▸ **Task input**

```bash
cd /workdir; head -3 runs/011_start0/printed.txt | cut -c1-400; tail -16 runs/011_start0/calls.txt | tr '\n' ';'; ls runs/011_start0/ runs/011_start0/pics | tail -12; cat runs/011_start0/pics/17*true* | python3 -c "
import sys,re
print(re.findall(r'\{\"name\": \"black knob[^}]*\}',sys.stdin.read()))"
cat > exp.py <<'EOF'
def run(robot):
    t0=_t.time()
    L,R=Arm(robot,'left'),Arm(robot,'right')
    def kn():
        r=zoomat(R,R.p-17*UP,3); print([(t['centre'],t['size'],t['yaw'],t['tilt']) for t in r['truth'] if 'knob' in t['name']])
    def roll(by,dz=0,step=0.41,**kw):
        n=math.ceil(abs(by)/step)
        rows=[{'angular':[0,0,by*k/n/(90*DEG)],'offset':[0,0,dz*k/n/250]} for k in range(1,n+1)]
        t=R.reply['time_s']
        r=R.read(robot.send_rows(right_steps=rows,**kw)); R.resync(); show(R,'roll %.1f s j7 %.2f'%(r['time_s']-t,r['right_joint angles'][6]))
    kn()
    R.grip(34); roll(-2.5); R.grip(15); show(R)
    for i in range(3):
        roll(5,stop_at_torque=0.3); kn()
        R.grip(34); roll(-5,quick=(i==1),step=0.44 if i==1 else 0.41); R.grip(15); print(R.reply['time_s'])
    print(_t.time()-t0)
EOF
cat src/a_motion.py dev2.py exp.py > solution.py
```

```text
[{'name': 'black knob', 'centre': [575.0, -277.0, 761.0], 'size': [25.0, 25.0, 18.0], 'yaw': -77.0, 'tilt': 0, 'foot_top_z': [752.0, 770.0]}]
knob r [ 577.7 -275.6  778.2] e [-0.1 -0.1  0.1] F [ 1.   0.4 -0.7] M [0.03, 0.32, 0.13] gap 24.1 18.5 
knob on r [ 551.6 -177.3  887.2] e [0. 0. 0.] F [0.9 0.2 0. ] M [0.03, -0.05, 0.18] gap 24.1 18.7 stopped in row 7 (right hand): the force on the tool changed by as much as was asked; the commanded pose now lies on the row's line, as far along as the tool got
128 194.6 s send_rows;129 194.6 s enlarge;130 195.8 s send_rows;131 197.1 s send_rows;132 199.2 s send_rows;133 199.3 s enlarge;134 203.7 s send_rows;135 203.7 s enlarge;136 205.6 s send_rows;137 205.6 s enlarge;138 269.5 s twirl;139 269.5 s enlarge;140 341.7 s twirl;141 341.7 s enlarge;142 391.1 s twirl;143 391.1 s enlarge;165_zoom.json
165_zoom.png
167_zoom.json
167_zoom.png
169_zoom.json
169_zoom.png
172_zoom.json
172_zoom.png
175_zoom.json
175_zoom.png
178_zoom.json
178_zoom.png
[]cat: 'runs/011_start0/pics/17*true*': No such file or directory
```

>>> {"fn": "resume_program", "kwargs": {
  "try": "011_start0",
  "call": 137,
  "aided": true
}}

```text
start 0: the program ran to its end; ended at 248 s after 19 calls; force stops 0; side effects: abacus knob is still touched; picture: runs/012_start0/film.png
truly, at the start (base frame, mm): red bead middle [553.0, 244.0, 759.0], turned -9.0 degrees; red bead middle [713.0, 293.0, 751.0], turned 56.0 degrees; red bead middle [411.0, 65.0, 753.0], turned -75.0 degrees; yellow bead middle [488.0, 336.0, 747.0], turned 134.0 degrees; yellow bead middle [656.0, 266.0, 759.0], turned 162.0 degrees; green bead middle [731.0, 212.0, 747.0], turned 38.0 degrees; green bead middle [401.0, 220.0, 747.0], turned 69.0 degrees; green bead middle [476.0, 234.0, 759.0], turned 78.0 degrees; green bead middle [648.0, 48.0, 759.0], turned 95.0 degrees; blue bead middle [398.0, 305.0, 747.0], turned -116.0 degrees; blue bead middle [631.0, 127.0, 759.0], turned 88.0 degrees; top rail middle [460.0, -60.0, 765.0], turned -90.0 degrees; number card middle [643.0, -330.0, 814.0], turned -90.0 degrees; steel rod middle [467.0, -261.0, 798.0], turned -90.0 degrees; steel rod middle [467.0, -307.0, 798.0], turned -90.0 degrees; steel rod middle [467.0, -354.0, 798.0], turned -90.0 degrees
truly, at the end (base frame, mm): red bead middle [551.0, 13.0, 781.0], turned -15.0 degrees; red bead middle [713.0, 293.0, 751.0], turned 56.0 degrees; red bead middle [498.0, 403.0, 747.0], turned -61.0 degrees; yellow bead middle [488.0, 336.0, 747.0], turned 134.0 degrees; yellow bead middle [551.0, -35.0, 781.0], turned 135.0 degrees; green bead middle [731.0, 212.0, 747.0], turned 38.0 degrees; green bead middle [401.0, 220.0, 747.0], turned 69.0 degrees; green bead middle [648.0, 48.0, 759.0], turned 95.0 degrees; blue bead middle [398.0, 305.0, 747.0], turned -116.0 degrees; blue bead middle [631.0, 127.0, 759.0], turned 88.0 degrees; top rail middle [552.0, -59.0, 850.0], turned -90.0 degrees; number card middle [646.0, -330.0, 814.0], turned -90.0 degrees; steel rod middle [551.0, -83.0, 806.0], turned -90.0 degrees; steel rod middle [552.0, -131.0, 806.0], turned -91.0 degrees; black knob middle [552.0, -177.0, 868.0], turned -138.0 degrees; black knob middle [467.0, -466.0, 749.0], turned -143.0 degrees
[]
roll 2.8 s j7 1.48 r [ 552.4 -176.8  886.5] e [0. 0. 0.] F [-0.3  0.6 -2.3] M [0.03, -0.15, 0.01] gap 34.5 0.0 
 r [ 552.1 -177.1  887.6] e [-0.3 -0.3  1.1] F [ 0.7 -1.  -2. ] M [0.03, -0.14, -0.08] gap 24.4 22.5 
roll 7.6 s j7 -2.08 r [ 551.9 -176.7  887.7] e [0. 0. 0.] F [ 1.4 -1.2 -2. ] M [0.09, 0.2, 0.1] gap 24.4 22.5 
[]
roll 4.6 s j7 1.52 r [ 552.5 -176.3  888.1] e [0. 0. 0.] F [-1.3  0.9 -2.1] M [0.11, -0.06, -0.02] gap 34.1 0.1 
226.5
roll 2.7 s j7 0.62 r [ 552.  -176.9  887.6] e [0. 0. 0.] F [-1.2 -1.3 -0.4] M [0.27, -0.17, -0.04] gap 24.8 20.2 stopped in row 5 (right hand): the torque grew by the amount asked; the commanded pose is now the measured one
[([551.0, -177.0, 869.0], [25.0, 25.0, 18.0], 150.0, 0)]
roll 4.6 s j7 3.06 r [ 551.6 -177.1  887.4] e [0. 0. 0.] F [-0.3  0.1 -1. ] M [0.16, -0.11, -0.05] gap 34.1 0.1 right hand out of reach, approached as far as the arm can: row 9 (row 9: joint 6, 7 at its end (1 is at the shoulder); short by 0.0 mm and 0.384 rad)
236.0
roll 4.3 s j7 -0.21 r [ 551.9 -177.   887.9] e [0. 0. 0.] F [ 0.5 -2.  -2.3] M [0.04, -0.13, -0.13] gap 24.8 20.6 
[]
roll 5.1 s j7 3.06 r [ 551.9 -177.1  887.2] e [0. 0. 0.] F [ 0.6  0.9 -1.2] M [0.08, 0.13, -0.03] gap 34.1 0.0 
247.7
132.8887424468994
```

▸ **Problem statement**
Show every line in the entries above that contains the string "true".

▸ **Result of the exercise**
cd /workdir; head -3 runs/011_start0/printed.txt | cut -c1-400; tail -16 runs/011_start0/calls.txt | tr '\n' ';'; ls runs/011_start0/ runs/011_start0/pics | tail -12; cat runs/011_start0/pics/17*true* | python3 -c "
[]cat: 'runs/011_start0/pics/17*true*': No such file or directory
  "aided": true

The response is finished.